Executive Director

Born and raised in Northern California, Rachel migrated east to attend Princeton University, where she earned her bachelor’s degree in History. After college, she moved to New York City and had a brief stint as a teacher at a Catholic girls school in Harlem before she ventured into the world of documentary filmmaking. Her work on a film about the first charter high school in Silicon Valley changed her career trajectory and inspired her commitment to education advocacy. Motivated in part by witnessing the legal hurdles and political battles that the film’s charter school had to overcome just to open its doors, Rachel decided to head to law school.

She earned her J.D. from Fordham University School of Law. After practicing as a litigator for several years in the private sector, Rachel found her way back to education when she became Assistant General Counsel for Success Academy Charter Schools in New York City.

Rachel lives in Pittsburgh with her husband and their two sons.

I Aspire To Be Like My Grandmother. Here’s Why:

My grandmother’s story is one of grit, resilience and ultimately, optimism. As a Hungarian Jew living in Budapest during World War II, she witnessed most of her family being taken away to concentration camps, including her mother, brother and husband. At the time, she was only 22 years old, living in hiding with her two-year-old daughter. After the war ended, her husband returned home, but most of her family had perished in the camps. In 1956, after years of living under an oppressive communist regime, my grandmother and her family escaped from Hungary and immigrated to New York City. For my grandmother, there was no turning back, no longing for the old country. She was in America and was going to take advantage of everything it had to offer. Now, at age 92, she will tell you how much she loves America. For her, it was a country that accepted her with open arms, where she and her husband found jobs and thrived and where her daughter received a good education and went on to college. Her America is the America that everyone wants to believe in–an America in which one’s beginnings do not determine destiny, an America in which hard work and perseverance translate into social mobility. Her story inspires me to fight for an America like hers–one in which every child, no matter where they come from, has the opportunity to succeed and thrive.

Why I Love My Job:

Working as counsel for a charter school helped me understand the profound effects that state and local policy has on our schools and, ultimately, our children. At 50CAN, I have the opportunity to work with a really smart group of people who are deeply committed to figuring out and fighting for the policies that help ensure that every student has access to a great public school.

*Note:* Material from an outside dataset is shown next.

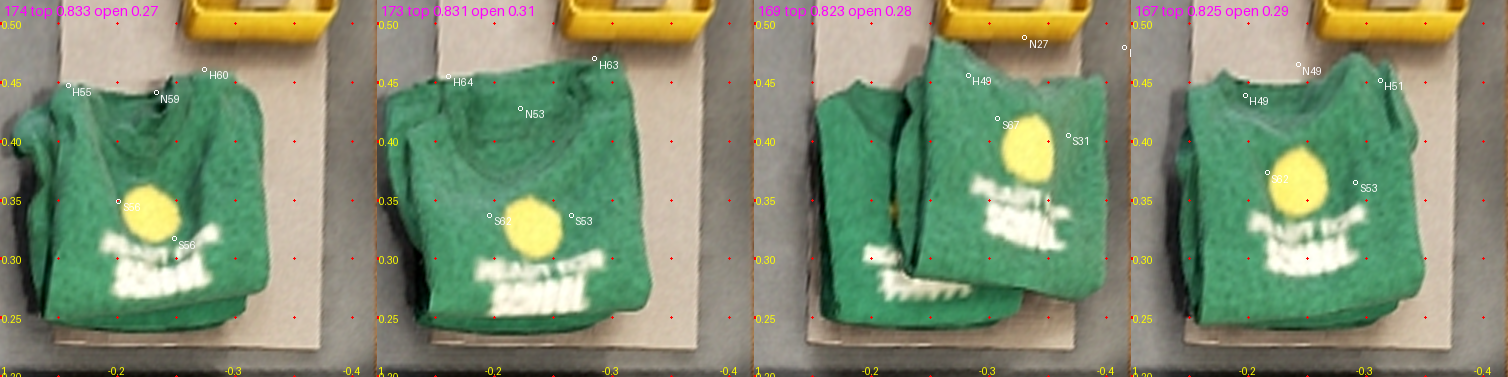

My Connection To Public Schools:

When I was producing a film about a charter school, I got to know many of the parents of the students attending the school. Almost all of them were immigrants from Mexico who had moved to the United States with the belief that American public schools were going to provide a path to prosperity for their children. However, what they encountered was something entirely different–namely, a public school system that was failing to serve low-income Latino students and that was preparing virtually none of them for college. Chronicling the lives of these families who felt so forsaken by the public school system continues to have a profound impact on the work that I do.

What I’m Bad At:

Despite my childhood dream to star in musicals, I am a really terrible singer. My kids tell me I have a good voice, but I’m well aware that I am going to lose that captive audience in a few years as they get older and become a bit more discerning.

The Image That Represents Why I Work At PennCAN:

This is a still from the opening sequence of the trailer for These Four Years, the film I worked on about the first charter high school in Silicon Valley. I just viewed the trailer for the first time in many years, and as I watched it, I was struck by how little has changed in 14 years. While we have certainly made some progress, we still have an education system with an inexcusable achievement gap and too many students without good school options. In the trailer, one of the parents says, “We are going to make history in California.” I work at 50CAN because I want to live in a society in which providing all students, regardless of their background, with a high-quality education is not a “history-making” event, but something we can all take for granted.